Common gotchas (save yourself the pain)
1) Boolean attributes are tricky
In HTML, open="false" is still a present attribute and can behave like true.
Best practice: set booleans via JS properties:
dlg.open = true;
dlg.open = false;
Or manipulate attributes explicitly:
dlg.setAttribute("open", "");
dlg.removeAttribute("open");
2) Pass functions and complex objects via JS properties
-
functionprops: JS property only -
jsonprops: okay as an attribute, but keep it simple (or set via property)
3) Shadow DOM affects styling
Shadow DOM is great for encapsulation, but global CSS won’t reach inside.
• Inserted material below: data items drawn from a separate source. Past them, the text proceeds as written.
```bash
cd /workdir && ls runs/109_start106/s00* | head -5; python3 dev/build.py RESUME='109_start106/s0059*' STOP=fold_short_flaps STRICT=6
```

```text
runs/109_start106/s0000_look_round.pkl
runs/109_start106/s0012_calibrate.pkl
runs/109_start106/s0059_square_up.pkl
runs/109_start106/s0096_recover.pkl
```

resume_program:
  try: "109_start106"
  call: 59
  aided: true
If you need theming, consider:
- CSS variables
- explicit “theme” props
- or disable shadow DOM (
shadow: false) and style globally
When this approach shines
Use React → Web Components when you need:
- a widget embedded in multiple stacks
- a shared UI component you can ship once
- a clean boundary (props/events) between host app and UI
Avoid it when:
- you need SSR/hydration from the host framework
- bundle size is extremely constrained
- you need deep integration with host router/state
Conclusion
With R2WC, you can:
- design components in React (fast iteration)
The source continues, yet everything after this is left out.